For the pronounced differences in criteria for the category of sciences, one can similarly come up with several explanations: (i) higher education participants differ in familiarity with the different disciplines on the basis of information they acquired directly in higher education courses or indirectly through contact with fellow students, (ii) higher education participants have been explicitly instructed about the nature of sciences, (iii) higher education participants have been exposed to the manner in which higher education institutes are organized. Evidence for the second explanation can be found in our data in that higher education participants make a stronger distinction between pseudosciences like astrology and palm reading and prototypical natural sciences like chemistry, meteorology, and mineralogy. Evidence for the third explanation can be found in the clustering of dentistry and nutrition with medicine among higher education participants.

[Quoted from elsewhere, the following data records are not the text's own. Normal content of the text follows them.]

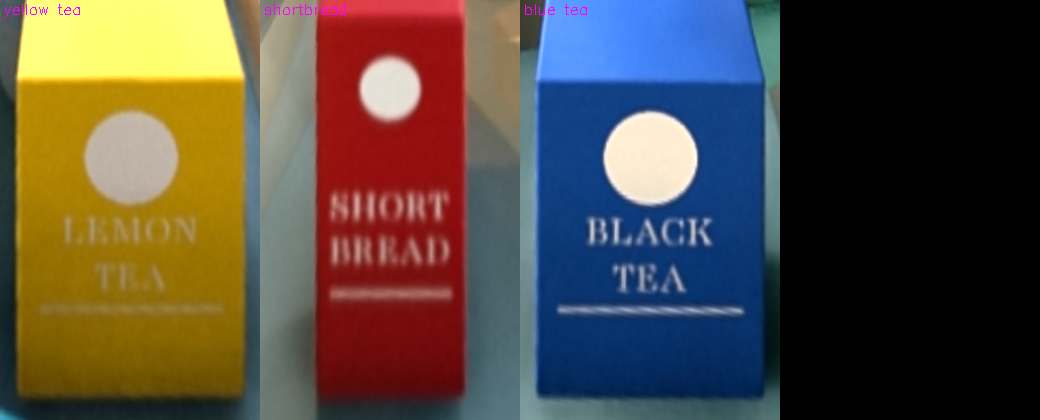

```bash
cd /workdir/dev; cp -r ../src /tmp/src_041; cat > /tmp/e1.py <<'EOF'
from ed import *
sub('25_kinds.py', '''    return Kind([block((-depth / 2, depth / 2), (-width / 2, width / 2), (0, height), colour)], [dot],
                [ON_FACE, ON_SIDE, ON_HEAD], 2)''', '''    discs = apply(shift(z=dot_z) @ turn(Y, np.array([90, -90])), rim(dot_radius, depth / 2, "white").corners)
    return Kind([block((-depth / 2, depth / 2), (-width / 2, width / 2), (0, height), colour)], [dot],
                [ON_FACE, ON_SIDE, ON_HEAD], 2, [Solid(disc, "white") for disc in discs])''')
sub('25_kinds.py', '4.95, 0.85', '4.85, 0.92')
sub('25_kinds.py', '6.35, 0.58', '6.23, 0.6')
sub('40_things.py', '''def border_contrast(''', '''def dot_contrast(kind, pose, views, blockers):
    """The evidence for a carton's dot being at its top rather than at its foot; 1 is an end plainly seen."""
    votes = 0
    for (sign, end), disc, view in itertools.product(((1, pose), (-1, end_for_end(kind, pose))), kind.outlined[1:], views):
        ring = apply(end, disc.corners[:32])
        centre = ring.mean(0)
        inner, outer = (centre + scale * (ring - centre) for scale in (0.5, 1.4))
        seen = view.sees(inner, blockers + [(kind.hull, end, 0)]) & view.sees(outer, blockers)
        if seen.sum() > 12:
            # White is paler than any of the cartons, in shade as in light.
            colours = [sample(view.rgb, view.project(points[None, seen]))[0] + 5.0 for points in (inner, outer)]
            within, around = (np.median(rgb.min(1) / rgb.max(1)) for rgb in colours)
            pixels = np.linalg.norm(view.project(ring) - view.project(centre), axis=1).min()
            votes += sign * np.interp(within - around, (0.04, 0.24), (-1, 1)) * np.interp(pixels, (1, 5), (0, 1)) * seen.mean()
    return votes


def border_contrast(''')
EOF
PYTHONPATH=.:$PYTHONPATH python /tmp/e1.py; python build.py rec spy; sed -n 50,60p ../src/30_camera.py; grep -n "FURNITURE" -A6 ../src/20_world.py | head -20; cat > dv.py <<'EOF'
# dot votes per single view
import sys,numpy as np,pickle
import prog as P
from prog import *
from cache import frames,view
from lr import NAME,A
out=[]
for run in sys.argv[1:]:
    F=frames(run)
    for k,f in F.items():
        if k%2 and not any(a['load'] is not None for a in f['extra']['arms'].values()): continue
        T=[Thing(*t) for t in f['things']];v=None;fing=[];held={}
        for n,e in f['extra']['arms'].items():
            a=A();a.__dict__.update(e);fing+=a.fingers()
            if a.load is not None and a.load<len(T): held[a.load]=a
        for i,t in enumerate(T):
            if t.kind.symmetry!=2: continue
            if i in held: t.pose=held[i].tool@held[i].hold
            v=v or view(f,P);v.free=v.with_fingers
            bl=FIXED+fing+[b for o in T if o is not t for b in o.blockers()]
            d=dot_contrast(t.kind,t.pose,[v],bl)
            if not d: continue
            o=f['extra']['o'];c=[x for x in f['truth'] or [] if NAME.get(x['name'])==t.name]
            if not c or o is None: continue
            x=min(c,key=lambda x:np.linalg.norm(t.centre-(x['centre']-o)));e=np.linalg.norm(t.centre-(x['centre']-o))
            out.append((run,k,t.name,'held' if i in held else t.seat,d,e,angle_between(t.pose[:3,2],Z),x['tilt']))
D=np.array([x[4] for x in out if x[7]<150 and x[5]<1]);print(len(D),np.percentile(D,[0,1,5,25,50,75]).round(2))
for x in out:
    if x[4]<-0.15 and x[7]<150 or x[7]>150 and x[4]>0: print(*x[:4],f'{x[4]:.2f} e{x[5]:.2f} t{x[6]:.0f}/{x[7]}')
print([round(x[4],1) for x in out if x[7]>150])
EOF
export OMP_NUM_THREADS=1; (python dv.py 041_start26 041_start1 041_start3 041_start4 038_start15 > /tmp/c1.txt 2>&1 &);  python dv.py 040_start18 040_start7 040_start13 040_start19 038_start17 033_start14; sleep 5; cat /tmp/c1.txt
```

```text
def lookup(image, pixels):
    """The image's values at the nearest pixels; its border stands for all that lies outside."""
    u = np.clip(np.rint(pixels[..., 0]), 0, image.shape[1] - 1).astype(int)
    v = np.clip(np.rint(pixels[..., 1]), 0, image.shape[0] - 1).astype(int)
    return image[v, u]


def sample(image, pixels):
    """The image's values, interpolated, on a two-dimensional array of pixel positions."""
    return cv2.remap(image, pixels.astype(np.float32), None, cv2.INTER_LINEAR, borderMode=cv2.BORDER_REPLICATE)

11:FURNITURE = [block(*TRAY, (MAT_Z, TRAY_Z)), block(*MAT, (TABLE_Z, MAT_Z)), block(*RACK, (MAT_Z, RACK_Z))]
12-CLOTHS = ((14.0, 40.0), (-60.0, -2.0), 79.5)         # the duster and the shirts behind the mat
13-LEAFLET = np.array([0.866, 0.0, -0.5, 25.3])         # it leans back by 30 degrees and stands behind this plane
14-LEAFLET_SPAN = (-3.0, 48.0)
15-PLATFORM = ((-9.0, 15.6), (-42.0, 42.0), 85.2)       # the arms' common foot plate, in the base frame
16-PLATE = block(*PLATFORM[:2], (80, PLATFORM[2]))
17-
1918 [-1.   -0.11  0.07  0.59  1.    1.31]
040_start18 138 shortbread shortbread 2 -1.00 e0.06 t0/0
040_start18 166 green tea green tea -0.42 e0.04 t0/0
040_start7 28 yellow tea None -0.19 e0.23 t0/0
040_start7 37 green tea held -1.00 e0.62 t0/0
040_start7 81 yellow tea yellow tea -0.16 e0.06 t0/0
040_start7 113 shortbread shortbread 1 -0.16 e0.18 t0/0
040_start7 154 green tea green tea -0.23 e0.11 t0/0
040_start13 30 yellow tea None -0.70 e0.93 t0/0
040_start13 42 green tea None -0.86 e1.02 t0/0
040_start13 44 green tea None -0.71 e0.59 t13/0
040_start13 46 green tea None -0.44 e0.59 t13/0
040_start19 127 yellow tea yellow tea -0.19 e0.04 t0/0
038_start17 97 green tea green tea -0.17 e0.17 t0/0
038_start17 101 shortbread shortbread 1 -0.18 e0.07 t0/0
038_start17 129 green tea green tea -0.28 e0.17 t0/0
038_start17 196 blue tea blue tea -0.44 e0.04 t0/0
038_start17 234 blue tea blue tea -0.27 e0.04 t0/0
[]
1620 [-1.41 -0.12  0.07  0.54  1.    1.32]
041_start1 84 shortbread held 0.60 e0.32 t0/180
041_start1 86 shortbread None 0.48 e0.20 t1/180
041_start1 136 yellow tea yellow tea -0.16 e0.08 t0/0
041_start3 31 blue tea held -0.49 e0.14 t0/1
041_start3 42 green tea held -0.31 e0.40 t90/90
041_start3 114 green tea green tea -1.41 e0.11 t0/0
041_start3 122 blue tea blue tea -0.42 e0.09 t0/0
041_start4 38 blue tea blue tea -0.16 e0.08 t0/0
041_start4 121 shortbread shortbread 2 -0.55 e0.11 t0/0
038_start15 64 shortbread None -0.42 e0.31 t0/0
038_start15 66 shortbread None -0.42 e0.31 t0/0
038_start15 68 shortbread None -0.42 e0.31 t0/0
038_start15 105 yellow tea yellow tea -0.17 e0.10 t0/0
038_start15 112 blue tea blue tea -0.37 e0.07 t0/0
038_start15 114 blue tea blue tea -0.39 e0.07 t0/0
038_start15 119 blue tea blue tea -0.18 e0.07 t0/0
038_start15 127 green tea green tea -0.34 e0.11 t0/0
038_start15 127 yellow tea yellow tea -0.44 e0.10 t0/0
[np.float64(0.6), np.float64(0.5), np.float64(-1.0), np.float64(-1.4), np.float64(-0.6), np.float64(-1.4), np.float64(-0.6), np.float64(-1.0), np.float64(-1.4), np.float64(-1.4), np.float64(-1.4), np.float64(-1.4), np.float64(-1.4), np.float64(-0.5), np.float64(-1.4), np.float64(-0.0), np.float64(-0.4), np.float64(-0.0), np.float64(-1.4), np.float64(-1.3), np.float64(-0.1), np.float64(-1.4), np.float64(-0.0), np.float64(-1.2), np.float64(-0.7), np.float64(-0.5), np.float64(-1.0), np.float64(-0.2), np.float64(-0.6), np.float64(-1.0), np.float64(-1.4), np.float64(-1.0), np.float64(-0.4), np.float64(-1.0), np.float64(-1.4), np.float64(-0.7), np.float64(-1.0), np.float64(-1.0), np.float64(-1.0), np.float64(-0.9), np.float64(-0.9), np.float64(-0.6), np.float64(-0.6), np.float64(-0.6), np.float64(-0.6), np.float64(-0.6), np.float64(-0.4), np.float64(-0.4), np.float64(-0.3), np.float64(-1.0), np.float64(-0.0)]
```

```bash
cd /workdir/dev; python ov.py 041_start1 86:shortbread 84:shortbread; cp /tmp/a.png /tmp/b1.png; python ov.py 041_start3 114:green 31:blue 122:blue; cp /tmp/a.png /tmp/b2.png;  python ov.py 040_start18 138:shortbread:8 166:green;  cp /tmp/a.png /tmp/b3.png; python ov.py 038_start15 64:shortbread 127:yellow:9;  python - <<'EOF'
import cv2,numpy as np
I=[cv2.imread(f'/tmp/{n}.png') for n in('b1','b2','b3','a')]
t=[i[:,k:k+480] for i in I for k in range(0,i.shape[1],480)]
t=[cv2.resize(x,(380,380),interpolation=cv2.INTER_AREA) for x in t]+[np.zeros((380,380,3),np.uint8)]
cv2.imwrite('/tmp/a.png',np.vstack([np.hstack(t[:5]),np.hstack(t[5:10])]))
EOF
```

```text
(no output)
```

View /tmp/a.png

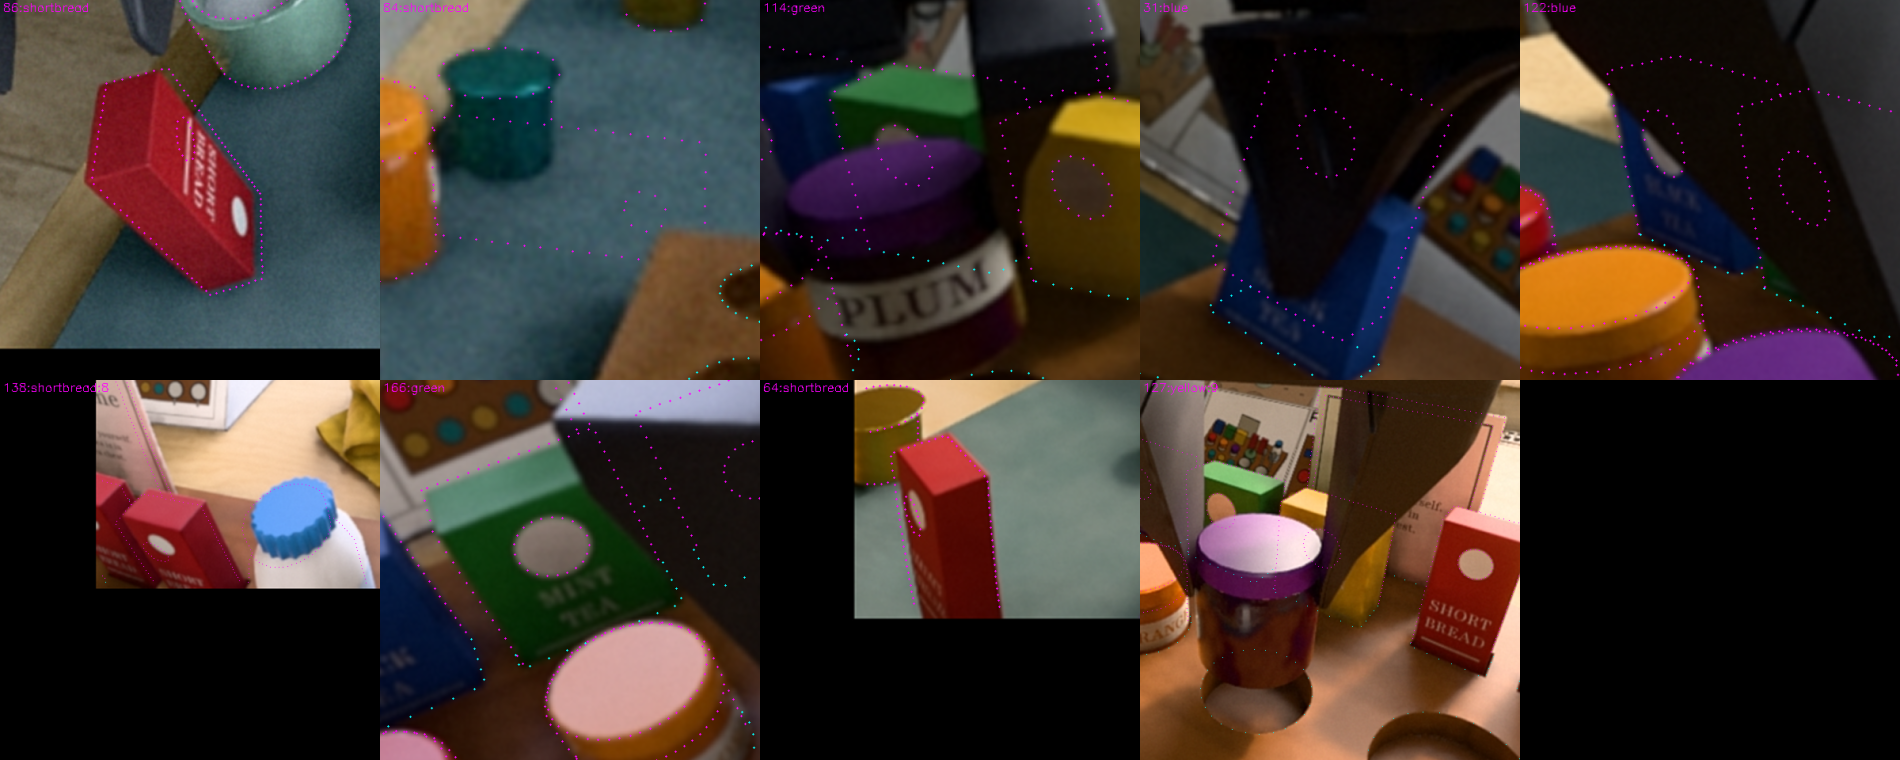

All three explanations offered for the vagueness in criteria with respect to the sciences category are reminiscent of categorization differences between experts and novices (e.g., Chi et al. 1981).

We did not entertain any a priori predictions as to how education might give rise to categorization differences. For demonstrative purposes we re-analyzed an existing data set, which was not gathered with the purpose of explaining education differences. If one were interested in the effects of lexical familiarity, conscientiousness, or openness on degree differences in categorization, it would be straightforward to collect this information from the participants and apply the procedure outlined in this chapter after dichotomizing these external variables (as is commonly done in experimental approaches). Alternatively, if one would like to honor the continuous nature of these variables, one could extend the model hierarchically to evaluate their relationship with the estimated thresholds (for a demonstration see Verheyen et al. 2011a). To interpret the criteria differences, one could regress the item positions onto the criteria under consideration and see which of these impact the item positions in the two groups differently. This is the approach taken by Verheyen and Storms (2013) and Verheyen et al. (2015). The regression could also be made part of the modeling by extending the model hierarchically, as in Verheyen et al. (2011b). Ideally, if one were to have specific hypotheses about potential criteria, one would compile the item set in a way that optimally allows one to disentangle the various criteria under consideration. Manipulations like these would make the proposed procedure an even more valuable experimental perspective on vagueness.